Consider $x+2 y \geq 100$

Let $x+2 y=100 \Rightarrow \frac{x}{100}+\frac{y}{50}=1$ $x+2 y \geq 100$ represents which does not include $(0,0)$ as it does not made it true.

Again consider $2 x-y \leq 0$
Let $2 x-y=0 \Rightarrow y=2 x$
Let the test point be $(10,0)$.
$\therefore 2 \times 10-0 \leq 0$ which is false.

Therefore, the required half does not contain $(10,0)$.
Again consider $2 x+y \leq 200$
Let $2 x+y=200$
$
\Rightarrow \frac{x}{100}+\frac{y}{200}=1
$

Now $(0,0)$ satisfies $2 x+y \leq 200$

Therefore, the required half place contains $(0,0)$.
Now triple shaded region is ABCDA which is the required feasible region.
At $\mathrm{A}(0,50)$
$
\mathrm{Z}=x+2 y=0+2 \times 50=100
$

At $B(20,40) Z=20+2 \times 40=100$
At $C(50,100) Z=50+2 \times 100=250$
At $D(0,200) Z=0+2 \times 200=400$
Hence maximum $\mathrm{Z}=400$ at $x=0, y=200$ and minimum $\mathrm{Z}=100$ at $x=0, y=50$ or $x=20, y=40$.
Ex 12.1 Question 9.

Maximize $\mathbf{Z}=-x+2 y$ subject to the constraints: $x \geq 3, x+y \geq 5, x+2 y \geq 6, y \geq 0$.

Answer.

Consider $x \geq 3$
Let $x=3$ which is a line parallel to $y$-axis at a positive distance of 3 from it.

Since $x \geq 3$, therefore the required half-plane does not contain $(0,0)$.
Now consider $x+y \geq 5$
Let $x+y=5$
$
\Rightarrow \frac{x}{5}+\frac{y}{5}=1
$

Now $(0,0)$ does not satisfy $x+y \geq 5$, therefore the required half plane does not contain $(0$, $0)$.

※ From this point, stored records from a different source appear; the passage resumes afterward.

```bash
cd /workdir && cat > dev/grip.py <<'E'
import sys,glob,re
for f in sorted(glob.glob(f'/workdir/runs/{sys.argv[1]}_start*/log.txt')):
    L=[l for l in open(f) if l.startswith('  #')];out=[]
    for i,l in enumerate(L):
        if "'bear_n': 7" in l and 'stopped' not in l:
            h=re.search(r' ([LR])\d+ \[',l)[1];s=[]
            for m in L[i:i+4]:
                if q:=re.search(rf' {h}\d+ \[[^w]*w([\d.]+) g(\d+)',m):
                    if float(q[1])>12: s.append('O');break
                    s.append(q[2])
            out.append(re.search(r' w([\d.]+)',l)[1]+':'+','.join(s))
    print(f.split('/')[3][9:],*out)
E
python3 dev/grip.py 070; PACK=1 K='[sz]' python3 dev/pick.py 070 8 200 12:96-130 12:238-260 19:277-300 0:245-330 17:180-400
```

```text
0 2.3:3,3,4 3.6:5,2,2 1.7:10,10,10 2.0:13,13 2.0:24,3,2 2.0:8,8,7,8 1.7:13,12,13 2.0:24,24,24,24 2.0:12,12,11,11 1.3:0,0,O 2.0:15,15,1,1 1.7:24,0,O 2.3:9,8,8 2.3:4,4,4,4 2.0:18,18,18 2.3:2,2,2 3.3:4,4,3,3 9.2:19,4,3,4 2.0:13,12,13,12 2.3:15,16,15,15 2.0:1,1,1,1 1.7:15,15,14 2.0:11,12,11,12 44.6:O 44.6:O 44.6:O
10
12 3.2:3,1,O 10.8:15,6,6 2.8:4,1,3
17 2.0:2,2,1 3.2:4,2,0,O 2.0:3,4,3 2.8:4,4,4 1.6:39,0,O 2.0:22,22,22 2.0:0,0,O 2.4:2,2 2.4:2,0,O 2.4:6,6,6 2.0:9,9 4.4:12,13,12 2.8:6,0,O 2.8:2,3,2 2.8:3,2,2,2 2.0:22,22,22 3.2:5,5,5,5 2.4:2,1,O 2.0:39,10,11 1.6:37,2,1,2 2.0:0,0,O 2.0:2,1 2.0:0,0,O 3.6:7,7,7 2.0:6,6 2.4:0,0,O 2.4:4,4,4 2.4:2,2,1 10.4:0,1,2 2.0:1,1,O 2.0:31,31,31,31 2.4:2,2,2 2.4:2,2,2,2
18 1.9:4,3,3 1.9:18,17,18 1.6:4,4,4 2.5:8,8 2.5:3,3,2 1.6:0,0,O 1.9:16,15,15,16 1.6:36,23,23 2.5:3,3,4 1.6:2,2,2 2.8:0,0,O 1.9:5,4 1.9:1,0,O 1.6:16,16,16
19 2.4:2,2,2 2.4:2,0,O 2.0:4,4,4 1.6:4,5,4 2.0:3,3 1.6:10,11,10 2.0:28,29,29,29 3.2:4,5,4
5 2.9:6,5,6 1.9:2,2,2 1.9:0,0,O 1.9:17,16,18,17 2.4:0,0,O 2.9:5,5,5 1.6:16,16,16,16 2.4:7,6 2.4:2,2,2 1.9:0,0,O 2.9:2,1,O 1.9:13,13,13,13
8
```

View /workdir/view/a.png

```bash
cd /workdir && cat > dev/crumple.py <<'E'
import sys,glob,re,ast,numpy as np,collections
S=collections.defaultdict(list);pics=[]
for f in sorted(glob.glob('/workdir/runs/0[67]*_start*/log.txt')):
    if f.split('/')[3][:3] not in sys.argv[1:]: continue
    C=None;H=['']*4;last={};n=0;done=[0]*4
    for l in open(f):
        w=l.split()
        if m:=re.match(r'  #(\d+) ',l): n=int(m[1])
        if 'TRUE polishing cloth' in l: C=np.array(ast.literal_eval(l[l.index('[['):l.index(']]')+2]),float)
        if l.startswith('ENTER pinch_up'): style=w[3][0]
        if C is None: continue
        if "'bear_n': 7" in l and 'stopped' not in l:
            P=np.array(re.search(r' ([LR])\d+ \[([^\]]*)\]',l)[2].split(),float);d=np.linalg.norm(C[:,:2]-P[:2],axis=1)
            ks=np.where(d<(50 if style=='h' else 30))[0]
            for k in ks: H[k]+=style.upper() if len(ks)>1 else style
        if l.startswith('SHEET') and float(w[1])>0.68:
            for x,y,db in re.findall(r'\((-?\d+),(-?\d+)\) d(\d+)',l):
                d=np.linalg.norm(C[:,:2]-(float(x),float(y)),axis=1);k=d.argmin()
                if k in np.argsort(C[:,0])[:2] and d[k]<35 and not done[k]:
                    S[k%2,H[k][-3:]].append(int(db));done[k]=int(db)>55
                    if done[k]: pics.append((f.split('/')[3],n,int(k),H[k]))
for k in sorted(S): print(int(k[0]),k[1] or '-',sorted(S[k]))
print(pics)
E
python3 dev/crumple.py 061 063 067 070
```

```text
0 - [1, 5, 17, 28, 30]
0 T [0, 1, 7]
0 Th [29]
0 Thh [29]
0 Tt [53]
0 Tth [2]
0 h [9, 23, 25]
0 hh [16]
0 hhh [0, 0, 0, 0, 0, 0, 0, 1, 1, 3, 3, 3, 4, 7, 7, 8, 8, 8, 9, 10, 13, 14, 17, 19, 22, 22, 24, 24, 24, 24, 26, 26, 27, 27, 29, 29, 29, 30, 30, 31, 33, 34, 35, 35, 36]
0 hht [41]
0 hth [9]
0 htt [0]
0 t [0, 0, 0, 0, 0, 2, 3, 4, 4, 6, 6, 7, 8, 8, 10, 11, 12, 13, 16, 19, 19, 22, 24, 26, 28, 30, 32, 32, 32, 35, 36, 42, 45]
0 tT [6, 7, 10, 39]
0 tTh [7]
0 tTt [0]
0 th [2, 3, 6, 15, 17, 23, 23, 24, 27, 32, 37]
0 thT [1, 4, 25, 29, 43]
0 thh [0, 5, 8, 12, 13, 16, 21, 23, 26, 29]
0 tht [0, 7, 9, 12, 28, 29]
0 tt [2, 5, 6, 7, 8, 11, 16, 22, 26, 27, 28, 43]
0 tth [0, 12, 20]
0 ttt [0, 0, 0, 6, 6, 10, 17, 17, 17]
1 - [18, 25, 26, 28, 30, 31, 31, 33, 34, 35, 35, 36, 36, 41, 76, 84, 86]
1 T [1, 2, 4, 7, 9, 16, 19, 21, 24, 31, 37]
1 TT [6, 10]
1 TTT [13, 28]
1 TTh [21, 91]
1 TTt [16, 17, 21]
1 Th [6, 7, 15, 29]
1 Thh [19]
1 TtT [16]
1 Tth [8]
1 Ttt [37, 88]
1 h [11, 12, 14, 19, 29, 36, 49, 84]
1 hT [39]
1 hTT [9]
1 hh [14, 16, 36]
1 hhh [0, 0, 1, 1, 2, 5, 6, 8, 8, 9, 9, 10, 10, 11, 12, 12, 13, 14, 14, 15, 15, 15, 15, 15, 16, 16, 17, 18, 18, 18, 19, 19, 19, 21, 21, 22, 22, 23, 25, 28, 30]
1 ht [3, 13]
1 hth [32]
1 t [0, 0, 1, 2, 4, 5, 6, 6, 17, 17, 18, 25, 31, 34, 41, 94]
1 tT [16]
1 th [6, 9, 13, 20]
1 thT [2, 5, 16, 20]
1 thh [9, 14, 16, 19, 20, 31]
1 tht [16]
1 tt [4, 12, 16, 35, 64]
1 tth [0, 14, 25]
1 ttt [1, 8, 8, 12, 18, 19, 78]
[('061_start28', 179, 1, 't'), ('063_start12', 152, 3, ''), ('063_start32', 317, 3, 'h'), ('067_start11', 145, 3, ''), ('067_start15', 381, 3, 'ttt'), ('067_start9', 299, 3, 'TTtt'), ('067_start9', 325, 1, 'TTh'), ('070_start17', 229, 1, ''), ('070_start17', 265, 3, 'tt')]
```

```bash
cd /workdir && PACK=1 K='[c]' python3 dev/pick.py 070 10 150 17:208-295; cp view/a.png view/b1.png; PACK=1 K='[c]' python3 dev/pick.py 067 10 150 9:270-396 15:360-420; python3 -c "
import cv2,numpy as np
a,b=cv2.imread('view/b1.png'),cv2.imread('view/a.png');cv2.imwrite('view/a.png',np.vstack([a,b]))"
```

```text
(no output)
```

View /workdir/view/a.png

Again consider $x+2 y \geq 6$
Let $x+2 y=6$
$
\Rightarrow \frac{x}{6}+\frac{y}{3}=1
$

Here also $(0,0)$ does not satisfy $x+2 y \geq 6$, therefore the required half plane does not contain $(0,0)$.

The corners of the feasible region are A $(6,0), \mathrm{B}(4,1)$ and $\mathrm{C}(3,2)$.
At $A(6,0) \mathrm{Z}=-6+2 \times 0=-6$

At $B(4,1) \mathrm{Z}=-4+2 \times 1=-2$
At $C(3,2) Z=-3+2 \times 2=1$
Hence, maximum $\mathrm{Z}=1$ at $x=3, y=2$.
Ex 12.1 Question 10.

Maximize $\mathbf{Z}=x+y$ subject to $x-y \leq-1,-x+y \leq 0, x, y \geq 0$.

Answer.

Consider $x-y \leq-1$
Let $x-y=-1$
$\Rightarrow x=y-1$

If $(0,0)$ is the test point then $x-y \leq-1 \Rightarrow 0 \leq-1$ which is false and thus the required plane does not include $(0,0)$.

Again $-x+y \leq 0$
Let $-x+y=0$
$
\Rightarrow y=x
$

$\text { For }(1,0)-1 \leq 0 \text { which is true, therefore the required half-plane include }(1,0) \text {. }$

It is clear that the two required half planes do not intersect at all, i.e., they do not have a common region.

Hence there is no maximum $\mathrm{Z}$.